Rassembler et se concerter avant d’agir

Mais alors, pourquoi dans un pays célébré à travers le monde pour son innovation, la situation des femmes et plus particulièrement des victimes de violences sexuelles met-elle tant de temps à changer ? Il semble que cela va de pair avec la mentalité de la société japonaise, et donc, que cela prendra le temps nécessaire à cet objectif, en atteste la mise en forme du We Too. KaoRi est certaine que « c’est seulement le début ». Autre exemple, un an après que le scandale FUKUDA ait éclaté, Yoshiko HAYASHI, journaliste et présidente du Women In Media Network Japan, nous affirme que le site internet du réseau de ces femmes journalistes va voir le jour prochainement. Si toutes les femmes rencontrées souhaitent bien évidemment qu’un jour justice leur soit rendue, elles sont aussi très conscientes que la situation n’évoluera pas du jour au lendemain. Toutes sont sûres que ce n’est que le commencement et que cela se fera en douceur et prendra du temps. Toutes ces femmes, mais aussi quelques hommes rencontrés durant la réalisation de ce reportage, ont également clairement exprimé que cela pourra aussi évoluer grâce à la médiatisation internationale. Car le regard des pays étrangers serait très important pour le Japon. Alors, non, nous n’assisterons pas à une révolution des femmes, si l’on s’en tient à la définition de ce terme. Au contraire, c’est à se demander si la multiplication de mouvements au cours de cette dernière année ne causerait-elle pas du tort à l’évolution de la condition des femmes japonaises ? Ce qui est sûr c’est que celles qui sont impliquées dans les différents organismes travaillent ensemble, à œuvrer pour qu’un jour, la situation change au Japon comme le démontrait la présence de Women In Media Network Japan aux côtés de We Too Japan et d’autres associations, ainsi que l’inclusion des différents hashtags lors de la réunion de lancement d’Open The Black Box. Notons alors que dans l’audience composé d’un public varié en âge se trouvaient, exception faite des journalistes couvrant le sujet, quelques hommes attentifs à la cause.

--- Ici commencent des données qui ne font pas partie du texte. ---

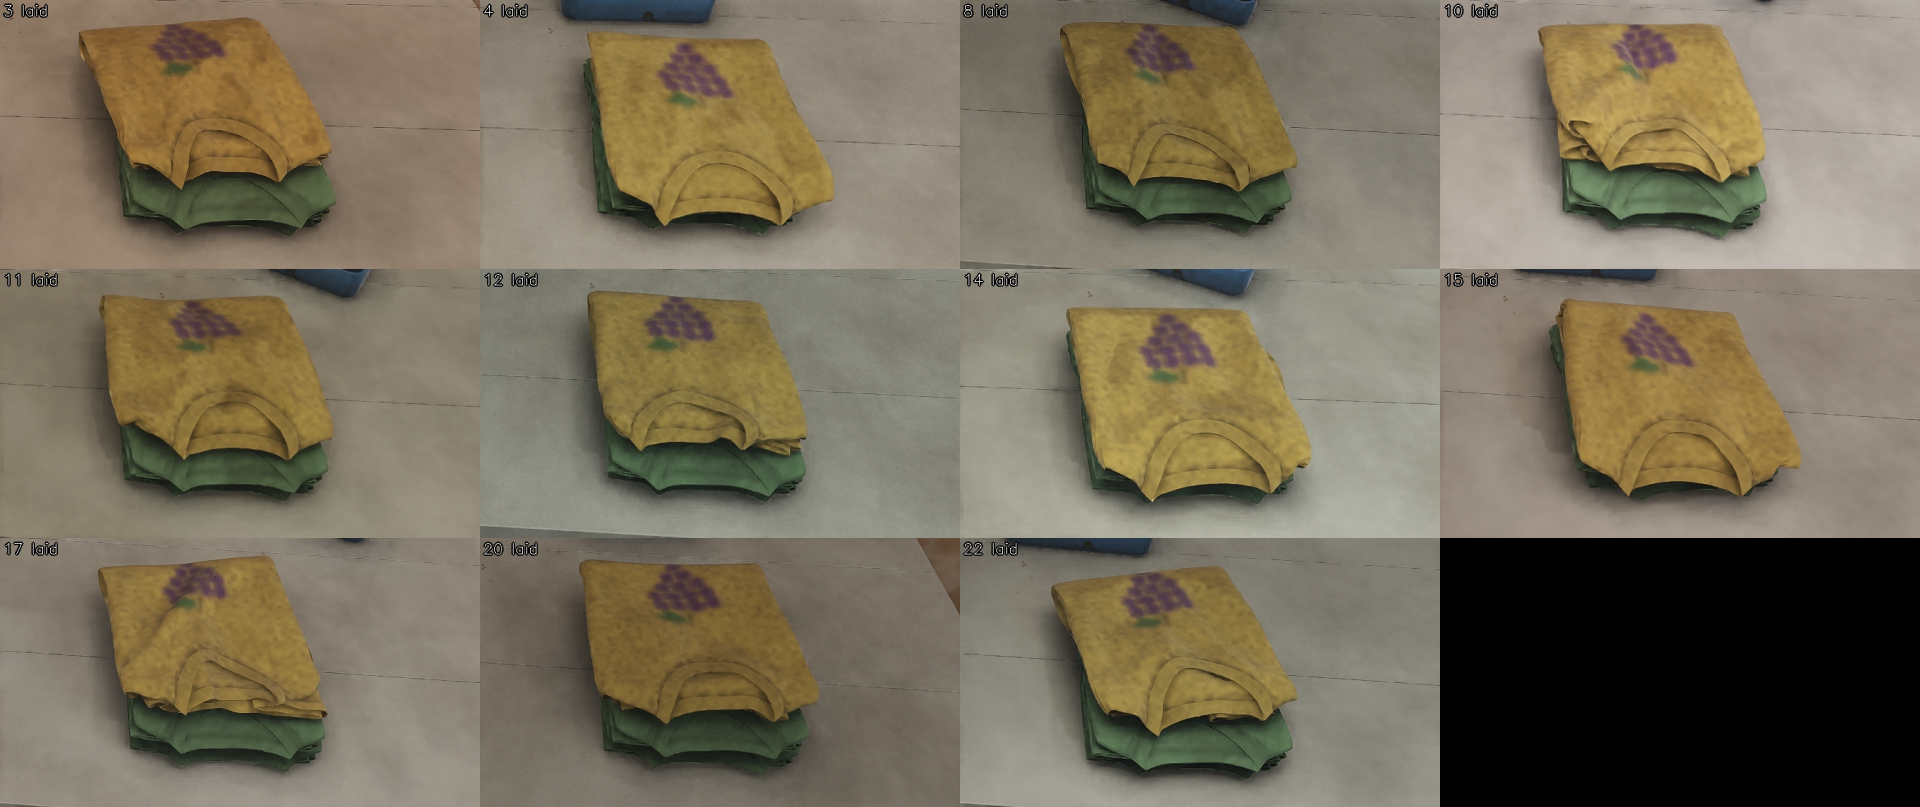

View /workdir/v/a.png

Nous assisterons donc peut-être dans quelques années à une émancipation réelle des femmes et au respect de leurs droits, mais la route est encore longue. Faut-il déjà qu’il y ait une évolution des mentalités. Il y a quelques mois, d’autres organismes s’étaient associés en lançant une pétition en ligne pour réclamer au ministre de la Justice de renforcer la loi sur les crimes sexuels, afin que les victimes soient davantage reconnues en tant que telles et que pour des viols, pourtant reconnus, soient punis sans qu’il y ait le besoin de prouver que la victime a cherché à se défendre. La pétition a été lancée il y a deux mois, avec un objectif de 50 000 signataires qui à ce jour a presque été atteint.

Visuel : ©2019 M.M.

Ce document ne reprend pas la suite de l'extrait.